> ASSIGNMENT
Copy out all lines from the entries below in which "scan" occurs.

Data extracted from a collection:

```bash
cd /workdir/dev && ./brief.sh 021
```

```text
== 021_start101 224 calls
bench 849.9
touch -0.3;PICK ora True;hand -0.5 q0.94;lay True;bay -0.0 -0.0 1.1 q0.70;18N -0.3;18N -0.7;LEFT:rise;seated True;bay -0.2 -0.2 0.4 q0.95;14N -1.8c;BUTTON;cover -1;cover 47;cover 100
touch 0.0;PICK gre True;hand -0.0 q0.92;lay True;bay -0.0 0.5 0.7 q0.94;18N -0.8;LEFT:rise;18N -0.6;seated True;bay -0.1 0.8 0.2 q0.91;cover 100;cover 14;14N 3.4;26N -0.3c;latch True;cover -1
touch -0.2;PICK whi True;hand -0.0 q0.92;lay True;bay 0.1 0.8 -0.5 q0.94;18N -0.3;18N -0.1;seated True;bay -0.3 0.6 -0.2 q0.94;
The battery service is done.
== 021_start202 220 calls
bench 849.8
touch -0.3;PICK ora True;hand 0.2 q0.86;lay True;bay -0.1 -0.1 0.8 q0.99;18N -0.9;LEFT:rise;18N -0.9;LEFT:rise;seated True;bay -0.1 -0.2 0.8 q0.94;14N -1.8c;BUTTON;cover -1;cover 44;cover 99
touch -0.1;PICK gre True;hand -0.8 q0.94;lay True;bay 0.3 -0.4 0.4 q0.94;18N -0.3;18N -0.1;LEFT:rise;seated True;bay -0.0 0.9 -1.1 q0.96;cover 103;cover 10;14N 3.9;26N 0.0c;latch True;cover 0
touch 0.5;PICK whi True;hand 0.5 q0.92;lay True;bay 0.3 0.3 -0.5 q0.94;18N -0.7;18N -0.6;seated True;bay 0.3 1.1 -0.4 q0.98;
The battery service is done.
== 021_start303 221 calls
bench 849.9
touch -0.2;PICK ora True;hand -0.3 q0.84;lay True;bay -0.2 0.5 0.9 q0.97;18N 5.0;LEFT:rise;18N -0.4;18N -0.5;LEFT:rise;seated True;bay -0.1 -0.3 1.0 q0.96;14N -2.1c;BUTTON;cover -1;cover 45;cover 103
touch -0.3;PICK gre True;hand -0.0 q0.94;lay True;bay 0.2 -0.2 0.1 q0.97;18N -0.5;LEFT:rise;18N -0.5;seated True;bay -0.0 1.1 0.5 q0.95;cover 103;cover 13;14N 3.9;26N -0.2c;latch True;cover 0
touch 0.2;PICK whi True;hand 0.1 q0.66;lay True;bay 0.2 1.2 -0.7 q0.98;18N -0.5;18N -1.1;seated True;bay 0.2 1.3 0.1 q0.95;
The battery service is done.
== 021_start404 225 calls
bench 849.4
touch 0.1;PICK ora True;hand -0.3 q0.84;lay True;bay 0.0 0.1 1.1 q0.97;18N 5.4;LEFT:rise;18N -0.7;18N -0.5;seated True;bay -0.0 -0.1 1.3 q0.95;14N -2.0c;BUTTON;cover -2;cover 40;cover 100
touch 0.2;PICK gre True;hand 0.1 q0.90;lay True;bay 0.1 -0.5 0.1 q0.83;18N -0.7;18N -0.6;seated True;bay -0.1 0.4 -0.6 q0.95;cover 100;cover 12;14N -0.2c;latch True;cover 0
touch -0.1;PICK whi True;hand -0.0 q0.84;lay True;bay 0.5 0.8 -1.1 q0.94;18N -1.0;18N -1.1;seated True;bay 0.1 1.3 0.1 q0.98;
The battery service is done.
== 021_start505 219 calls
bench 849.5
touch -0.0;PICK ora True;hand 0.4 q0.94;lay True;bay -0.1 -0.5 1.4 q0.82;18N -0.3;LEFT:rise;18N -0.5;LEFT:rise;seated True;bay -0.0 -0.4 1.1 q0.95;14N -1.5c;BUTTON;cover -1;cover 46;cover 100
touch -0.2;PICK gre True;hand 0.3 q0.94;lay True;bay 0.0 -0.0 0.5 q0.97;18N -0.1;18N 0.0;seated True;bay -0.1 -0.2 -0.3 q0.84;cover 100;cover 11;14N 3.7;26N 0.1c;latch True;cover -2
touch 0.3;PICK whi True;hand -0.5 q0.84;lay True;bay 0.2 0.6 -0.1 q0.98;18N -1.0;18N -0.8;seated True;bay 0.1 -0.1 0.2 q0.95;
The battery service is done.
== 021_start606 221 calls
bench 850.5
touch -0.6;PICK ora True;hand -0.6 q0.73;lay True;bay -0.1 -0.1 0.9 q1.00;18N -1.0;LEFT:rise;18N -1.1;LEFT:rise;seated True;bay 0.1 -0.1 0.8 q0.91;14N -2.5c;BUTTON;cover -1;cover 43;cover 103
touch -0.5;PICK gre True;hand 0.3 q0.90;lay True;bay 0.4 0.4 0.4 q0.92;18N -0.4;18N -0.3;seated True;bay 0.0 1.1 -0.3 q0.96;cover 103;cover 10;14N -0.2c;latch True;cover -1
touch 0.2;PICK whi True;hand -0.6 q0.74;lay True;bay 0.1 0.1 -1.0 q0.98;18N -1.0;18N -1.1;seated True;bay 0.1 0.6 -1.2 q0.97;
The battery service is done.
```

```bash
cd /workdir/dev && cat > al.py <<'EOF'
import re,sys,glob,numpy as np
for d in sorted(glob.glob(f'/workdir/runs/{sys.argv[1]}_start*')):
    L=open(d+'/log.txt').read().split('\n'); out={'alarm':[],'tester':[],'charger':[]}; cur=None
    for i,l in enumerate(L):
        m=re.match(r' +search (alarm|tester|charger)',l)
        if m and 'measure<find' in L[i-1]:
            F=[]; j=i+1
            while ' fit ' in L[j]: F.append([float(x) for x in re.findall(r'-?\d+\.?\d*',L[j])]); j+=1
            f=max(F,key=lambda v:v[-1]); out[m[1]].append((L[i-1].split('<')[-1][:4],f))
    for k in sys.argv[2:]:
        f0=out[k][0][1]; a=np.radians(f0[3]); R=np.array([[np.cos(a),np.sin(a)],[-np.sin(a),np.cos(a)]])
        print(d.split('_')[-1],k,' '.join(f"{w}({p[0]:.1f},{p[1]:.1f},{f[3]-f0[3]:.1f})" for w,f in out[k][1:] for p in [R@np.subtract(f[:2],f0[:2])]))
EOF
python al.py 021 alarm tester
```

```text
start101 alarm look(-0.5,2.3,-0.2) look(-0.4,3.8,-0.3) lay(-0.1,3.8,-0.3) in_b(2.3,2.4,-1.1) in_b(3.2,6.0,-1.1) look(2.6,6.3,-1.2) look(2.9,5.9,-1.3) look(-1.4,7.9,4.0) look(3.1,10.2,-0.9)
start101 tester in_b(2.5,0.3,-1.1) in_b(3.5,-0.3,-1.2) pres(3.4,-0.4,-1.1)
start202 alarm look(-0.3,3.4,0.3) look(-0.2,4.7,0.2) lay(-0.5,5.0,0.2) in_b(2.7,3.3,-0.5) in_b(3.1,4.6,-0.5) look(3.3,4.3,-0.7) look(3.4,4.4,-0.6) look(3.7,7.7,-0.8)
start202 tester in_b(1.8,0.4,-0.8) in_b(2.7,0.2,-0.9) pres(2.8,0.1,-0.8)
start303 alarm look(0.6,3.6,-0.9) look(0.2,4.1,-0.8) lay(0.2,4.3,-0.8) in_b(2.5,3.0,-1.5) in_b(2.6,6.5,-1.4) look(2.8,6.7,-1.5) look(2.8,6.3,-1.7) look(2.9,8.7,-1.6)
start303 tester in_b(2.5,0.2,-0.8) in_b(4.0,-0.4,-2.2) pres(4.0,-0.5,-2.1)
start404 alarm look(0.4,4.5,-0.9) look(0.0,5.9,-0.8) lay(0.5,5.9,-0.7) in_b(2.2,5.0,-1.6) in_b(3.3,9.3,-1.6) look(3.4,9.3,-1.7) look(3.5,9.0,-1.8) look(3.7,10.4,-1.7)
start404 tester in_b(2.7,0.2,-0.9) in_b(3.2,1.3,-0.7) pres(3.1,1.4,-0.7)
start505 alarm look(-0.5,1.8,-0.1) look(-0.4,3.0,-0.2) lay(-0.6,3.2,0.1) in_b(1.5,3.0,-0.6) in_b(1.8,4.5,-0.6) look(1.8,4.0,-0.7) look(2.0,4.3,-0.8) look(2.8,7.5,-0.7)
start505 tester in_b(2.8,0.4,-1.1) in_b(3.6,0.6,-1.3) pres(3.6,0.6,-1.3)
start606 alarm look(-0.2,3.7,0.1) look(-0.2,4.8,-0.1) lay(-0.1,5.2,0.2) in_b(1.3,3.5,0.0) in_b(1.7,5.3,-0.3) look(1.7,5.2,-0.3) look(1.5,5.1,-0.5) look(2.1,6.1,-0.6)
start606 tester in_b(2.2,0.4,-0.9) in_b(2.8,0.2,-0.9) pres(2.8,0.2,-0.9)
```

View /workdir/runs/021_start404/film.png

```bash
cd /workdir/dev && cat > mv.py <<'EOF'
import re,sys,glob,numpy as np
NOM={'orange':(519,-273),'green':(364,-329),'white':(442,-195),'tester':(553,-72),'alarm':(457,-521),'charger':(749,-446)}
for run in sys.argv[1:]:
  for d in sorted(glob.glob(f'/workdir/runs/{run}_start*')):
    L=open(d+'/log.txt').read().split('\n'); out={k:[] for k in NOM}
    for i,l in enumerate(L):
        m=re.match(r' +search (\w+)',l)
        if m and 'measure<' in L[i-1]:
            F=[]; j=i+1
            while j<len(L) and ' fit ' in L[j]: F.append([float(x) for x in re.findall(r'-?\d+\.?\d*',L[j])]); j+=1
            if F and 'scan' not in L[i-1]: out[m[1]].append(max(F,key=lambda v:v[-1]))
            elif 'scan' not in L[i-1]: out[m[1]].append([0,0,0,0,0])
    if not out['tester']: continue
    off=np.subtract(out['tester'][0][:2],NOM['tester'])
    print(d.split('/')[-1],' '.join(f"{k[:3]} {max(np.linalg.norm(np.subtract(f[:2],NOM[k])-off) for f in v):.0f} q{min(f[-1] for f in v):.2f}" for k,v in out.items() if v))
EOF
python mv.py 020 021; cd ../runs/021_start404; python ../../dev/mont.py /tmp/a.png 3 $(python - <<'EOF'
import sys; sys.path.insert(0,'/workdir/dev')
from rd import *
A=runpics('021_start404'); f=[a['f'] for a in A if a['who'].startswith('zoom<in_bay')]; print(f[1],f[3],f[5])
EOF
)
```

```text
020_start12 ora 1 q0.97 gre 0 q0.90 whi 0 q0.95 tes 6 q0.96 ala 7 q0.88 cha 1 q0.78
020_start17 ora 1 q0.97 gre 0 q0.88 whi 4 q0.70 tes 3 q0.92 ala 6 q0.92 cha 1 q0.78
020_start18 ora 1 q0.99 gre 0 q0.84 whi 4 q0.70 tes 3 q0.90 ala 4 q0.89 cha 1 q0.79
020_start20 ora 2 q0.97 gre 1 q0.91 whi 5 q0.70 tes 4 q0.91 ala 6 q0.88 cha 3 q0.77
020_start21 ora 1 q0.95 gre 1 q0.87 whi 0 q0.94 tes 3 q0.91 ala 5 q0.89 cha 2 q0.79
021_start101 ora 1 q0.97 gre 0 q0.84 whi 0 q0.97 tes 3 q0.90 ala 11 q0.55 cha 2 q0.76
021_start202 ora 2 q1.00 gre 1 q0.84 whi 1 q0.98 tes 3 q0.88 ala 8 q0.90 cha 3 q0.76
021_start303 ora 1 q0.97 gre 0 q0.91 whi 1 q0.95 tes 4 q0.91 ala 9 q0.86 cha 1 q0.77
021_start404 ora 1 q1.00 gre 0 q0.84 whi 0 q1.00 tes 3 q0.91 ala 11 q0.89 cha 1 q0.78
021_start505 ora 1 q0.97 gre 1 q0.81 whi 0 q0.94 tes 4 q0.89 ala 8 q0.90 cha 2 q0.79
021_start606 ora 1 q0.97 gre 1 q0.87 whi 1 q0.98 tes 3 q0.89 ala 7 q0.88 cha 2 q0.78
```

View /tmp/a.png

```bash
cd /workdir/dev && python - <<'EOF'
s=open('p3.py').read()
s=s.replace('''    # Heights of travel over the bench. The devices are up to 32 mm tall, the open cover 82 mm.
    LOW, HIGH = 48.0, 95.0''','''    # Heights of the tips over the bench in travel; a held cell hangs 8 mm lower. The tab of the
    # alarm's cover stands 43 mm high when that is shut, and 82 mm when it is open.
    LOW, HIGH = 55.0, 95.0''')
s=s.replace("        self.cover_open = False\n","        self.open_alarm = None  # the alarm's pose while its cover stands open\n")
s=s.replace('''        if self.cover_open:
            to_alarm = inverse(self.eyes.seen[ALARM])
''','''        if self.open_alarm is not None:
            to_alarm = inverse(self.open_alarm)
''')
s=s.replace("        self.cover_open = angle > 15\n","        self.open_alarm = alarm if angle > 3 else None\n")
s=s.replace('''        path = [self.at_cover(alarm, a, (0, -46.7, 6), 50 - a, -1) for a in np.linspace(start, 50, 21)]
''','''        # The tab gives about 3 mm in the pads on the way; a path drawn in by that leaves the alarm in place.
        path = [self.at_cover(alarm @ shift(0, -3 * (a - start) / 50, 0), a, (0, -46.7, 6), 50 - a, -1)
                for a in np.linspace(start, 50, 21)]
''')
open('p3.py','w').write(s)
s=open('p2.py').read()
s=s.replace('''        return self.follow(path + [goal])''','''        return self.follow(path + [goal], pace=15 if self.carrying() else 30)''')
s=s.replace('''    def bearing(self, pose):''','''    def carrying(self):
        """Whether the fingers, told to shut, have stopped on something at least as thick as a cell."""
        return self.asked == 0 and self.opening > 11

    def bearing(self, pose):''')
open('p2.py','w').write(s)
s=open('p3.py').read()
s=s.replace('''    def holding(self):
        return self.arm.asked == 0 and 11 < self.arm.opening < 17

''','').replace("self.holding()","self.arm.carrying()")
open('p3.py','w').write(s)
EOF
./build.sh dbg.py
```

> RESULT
            if F and 'scan' not in L[i-1]: out[m[1]].append(max(F,key=lambda v:v[-1]))
            elif 'scan' not in L[i-1]: out[m[1]].append([0,0,0,0,0])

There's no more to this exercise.